In 1997, Hartman (English/UC Berkeley) went to Ghana as a Fulbright Scholar and spent a year researching the slave trade. “Intent on tracing an itinerary of destruction from the coast to the savanna,” she did much more than simply uncover the past; her book describes a deeply personal journey taken by a woman who insists that the ghosts of slavery still haunt the present. The author visited Elmina, the place where slaves captured in the hinterlands by Africans were sold to European slave traders and warehoused before shipment across the Atlantic to the New World. She traveled north to visit Salaga, home of the largest slave market in Ghana.

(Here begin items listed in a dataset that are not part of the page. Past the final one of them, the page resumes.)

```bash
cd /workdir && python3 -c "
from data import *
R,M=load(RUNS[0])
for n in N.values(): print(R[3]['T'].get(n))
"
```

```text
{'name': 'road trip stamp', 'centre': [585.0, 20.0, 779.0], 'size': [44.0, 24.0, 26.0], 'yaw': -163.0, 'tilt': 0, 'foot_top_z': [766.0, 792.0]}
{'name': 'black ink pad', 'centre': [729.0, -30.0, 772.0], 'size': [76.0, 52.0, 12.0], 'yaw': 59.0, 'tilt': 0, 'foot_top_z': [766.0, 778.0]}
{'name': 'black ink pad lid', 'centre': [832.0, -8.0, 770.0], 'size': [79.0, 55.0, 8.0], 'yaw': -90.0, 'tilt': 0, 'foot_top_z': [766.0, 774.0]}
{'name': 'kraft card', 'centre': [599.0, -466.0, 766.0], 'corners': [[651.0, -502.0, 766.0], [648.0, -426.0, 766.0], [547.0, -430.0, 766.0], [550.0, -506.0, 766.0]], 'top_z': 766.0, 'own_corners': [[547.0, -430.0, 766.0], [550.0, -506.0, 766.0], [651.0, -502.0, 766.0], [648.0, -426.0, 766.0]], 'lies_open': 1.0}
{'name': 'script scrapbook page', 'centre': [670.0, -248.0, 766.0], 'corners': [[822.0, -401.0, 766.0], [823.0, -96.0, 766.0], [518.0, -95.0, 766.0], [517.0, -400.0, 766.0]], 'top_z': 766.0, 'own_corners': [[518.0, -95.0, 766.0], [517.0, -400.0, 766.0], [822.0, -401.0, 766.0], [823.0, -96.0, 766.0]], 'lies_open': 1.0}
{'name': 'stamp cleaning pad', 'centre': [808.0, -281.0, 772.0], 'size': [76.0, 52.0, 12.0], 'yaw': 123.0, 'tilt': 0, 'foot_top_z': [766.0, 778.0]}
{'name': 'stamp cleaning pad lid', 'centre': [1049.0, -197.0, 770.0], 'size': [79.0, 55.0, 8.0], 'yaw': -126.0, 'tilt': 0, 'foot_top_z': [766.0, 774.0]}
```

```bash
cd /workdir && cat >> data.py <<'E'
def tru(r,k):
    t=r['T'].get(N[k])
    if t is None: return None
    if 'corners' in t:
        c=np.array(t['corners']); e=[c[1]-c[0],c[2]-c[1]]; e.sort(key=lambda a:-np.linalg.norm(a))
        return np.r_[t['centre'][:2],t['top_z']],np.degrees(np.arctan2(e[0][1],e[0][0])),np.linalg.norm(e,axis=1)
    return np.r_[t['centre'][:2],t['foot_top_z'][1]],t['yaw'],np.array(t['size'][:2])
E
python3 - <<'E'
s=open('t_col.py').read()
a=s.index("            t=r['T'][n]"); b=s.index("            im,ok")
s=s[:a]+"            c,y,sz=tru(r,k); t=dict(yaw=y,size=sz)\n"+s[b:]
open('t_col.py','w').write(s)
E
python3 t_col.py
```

The text mingles accounts of her explorations of the present-day sites, including Elmina’s underground dungeon, with the dark stories of their pasts, conjuring up brutal, bloody images. Hartman also weaves in the story of her own ancestors—or rather, of how little she knows about them, since to be a slave is to “lose your mother”: to lose your identity, your past, your country. The author’s research into the slave trade turns up a host of vivid and gruesome details, including a horrific account of the torture and murder of a young woman by a British sea captain who was later tried and acquitted of the crime. She depicts herself throughout as a lonely figure, regarded as an outsider by Ghanaians. Their ancestors were fortunate enough to elude capture, so they did not share the sense of loss that shaped Hartman’s and many other African-American lives.
A provocative work, tinged with sadness and anger.